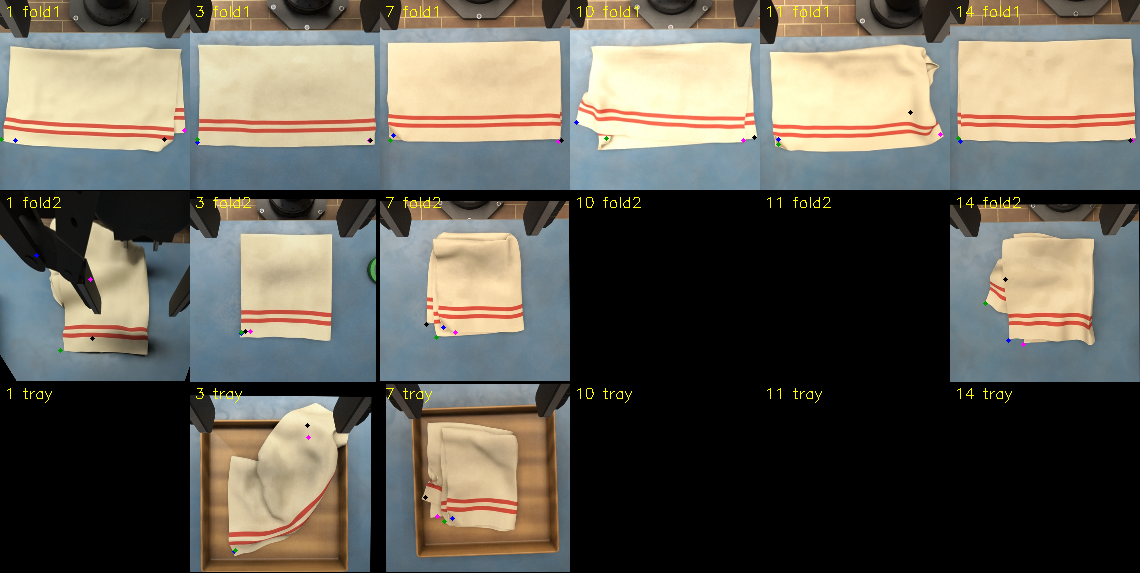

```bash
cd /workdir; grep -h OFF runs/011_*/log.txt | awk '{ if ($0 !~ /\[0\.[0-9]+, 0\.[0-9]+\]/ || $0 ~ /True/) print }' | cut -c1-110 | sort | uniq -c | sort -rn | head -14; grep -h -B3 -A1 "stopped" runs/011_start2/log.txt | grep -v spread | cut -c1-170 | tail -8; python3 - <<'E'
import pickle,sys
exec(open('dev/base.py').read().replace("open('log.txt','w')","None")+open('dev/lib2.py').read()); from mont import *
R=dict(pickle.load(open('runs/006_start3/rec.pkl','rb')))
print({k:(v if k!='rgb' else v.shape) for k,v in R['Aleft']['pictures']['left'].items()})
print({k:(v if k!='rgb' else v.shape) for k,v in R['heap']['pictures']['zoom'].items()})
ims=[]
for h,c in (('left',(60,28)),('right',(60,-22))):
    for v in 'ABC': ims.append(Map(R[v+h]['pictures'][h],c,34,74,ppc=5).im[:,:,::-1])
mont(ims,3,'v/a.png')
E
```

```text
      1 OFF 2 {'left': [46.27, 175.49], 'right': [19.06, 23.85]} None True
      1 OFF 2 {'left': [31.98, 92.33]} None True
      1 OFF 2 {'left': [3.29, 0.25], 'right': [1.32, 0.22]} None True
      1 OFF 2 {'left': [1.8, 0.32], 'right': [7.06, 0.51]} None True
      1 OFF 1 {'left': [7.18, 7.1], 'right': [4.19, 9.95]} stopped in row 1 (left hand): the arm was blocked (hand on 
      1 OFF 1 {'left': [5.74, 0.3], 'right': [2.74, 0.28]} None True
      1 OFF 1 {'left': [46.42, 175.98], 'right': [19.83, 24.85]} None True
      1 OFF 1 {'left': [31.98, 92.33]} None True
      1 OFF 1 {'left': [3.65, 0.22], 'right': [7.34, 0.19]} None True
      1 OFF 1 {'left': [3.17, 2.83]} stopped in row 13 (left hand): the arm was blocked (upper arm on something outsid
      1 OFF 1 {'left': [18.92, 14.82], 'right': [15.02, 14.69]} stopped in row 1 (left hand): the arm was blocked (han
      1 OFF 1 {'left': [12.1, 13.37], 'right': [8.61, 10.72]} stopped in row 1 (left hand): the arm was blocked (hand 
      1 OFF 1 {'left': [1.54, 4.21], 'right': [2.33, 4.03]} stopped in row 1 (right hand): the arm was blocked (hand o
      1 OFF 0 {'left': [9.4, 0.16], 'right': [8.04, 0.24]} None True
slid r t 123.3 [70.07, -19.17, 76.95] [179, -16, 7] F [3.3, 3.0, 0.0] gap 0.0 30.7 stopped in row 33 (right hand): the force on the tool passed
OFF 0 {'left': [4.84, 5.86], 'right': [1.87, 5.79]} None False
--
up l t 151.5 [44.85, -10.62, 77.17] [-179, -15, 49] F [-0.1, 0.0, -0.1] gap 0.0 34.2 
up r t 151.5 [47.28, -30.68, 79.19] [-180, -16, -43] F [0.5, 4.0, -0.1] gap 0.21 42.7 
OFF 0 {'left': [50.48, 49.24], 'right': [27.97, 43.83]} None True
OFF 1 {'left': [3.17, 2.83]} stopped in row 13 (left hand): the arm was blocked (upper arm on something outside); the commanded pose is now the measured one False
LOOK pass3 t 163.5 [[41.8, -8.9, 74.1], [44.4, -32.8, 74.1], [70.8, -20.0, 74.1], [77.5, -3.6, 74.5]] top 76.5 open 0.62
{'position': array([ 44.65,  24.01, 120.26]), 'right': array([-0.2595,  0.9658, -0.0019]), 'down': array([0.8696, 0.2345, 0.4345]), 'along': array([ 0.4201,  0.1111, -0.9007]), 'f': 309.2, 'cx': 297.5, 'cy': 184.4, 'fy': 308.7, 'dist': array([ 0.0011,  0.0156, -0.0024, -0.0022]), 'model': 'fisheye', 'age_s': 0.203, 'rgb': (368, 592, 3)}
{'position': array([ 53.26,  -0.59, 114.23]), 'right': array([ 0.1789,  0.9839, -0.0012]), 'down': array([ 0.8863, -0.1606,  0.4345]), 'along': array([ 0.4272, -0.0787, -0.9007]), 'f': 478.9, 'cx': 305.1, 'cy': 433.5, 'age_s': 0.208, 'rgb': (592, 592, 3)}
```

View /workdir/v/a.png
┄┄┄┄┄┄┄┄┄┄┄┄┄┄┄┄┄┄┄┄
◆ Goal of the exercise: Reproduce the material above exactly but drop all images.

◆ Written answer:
```bash
cd /workdir; grep -h OFF runs/011_*/log.txt | awk '{ if ($0 !~ /\[0\.[0-9]+, 0\.[0-9]+\]/ || $0 ~ /True/) print }' | cut -c1-110 | sort | uniq -c | sort -rn | head -14; grep -h -B3 -A1 "stopped" runs/011_start2/log.txt | grep -v spread | cut -c1-170 | tail -8; python3 - <<'E'
import pickle,sys
exec(open('dev/base.py').read().replace("open('log.txt','w')","None")+open('dev/lib2.py').read()); from mont import *
R=dict(pickle.load(open('runs/006_start3/rec.pkl','rb')))
print({k:(v if k!='rgb' else v.shape) for k,v in R['Aleft']['pictures']['left'].items()})
print({k:(v if k!='rgb' else v.shape) for k,v in R['heap']['pictures']['zoom'].items()})
ims=[]
for h,c in (('left',(60,28)),('right',(60,-22))):
    for v in 'ABC': ims.append(Map(R[v+h]['pictures'][h],c,34,74,ppc=5).im[:,:,::-1])
mont(ims,3,'v/a.png')
E
```

```text
      1 OFF 2 {'left': [46.27, 175.49], 'right': [19.06, 23.85]} None True
      1 OFF 2 {'left': [31.98, 92.33]} None True
      1 OFF 2 {'left': [3.29, 0.25], 'right': [1.32, 0.22]} None True
      1 OFF 2 {'left': [1.8, 0.32], 'right': [7.06, 0.51]} None True
      1 OFF 1 {'left': [7.18, 7.1], 'right': [4.19, 9.95]} stopped in row 1 (left hand): the arm was blocked (hand on 
      1 OFF 1 {'left': [5.74, 0.3], 'right': [2.74, 0.28]} None True
      1 OFF 1 {'left': [46.42, 175.98], 'right': [19.83, 24.85]} None True
      1 OFF 1 {'left': [31.98, 92.33]} None True
      1 OFF 1 {'left': [3.65, 0.22], 'right': [7.34, 0.19]} None True
      1 OFF 1 {'left': [3.17, 2.83]} stopped in row 13 (left hand): the arm was blocked (upper arm on something outsid
      1 OFF 1 {'left': [18.92, 14.82], 'right': [15.02, 14.69]} stopped in row 1 (left hand): the arm was blocked (han
      1 OFF 1 {'left': [12.1, 13.37], 'right': [8.61, 10.72]} stopped in row 1 (left hand): the arm was blocked (hand 
      1 OFF 1 {'left': [1.54, 4.21], 'right': [2.33, 4.03]} stopped in row 1 (right hand): the arm was blocked (hand o
      1 OFF 0 {'left': [9.4, 0.16], 'right': [8.04, 0.24]} None True
slid r t 123.3 [70.07, -19.17, 76.95] [179, -16, 7] F [3.3, 3.0, 0.0] gap 0.0 30.7 stopped in row 33 (right hand): the force on the tool passed
OFF 0 {'left': [4.84, 5.86], 'right': [1.87, 5.79]} None False
--
up l t 151.5 [44.85, -10.62, 77.17] [-179, -15, 49] F [-0.1, 0.0, -0.1] gap 0.0 34.2 
up r t 151.5 [47.28, -30.68, 79.19] [-180, -16, -43] F [0.5, 4.0, -0.1] gap 0.21 42.7 
OFF 0 {'left': [50.48, 49.24], 'right': [27.97, 43.83]} None True
OFF 1 {'left': [3.17, 2.83]} stopped in row 13 (left hand): the arm was blocked (upper arm on something outside); the commanded pose is now the measured one False
LOOK pass3 t 163.5 [[41.8, -8.9, 74.1], [44.4, -32.8, 74.1], [70.8, -20.0, 74.1], [77.5, -3.6, 74.5]] top 76.5 open 0.62
{'position': array([ 44.65,  24.01, 120.26]), 'right': array([-0.2595,  0.9658, -0.0019]), 'down': array([0.8696, 0.2345, 0.4345]), 'along': array([ 0.4201,  0.1111, -0.9007]), 'f': 309.2, 'cx': 297.5, 'cy': 184.4, 'fy': 308.7, 'dist': array([ 0.0011,  0.0156, -0.0024, -0.0022]), 'model': 'fisheye', 'age_s': 0.203, 'rgb': (368, 592, 3)}
{'position': array([ 53.26,  -0.59, 114.23]), 'right': array([ 0.1789,  0.9839, -0.0012]), 'down': array([ 0.8863, -0.1606,  0.4345]), 'along': array([ 0.4272, -0.0787, -0.9007]), 'f': 478.9, 'cx': 305.1, 'cy': 433.5, 'age_s': 0.208, 'rgb': (592, 592, 3)}
```

View /workdir/v/a.png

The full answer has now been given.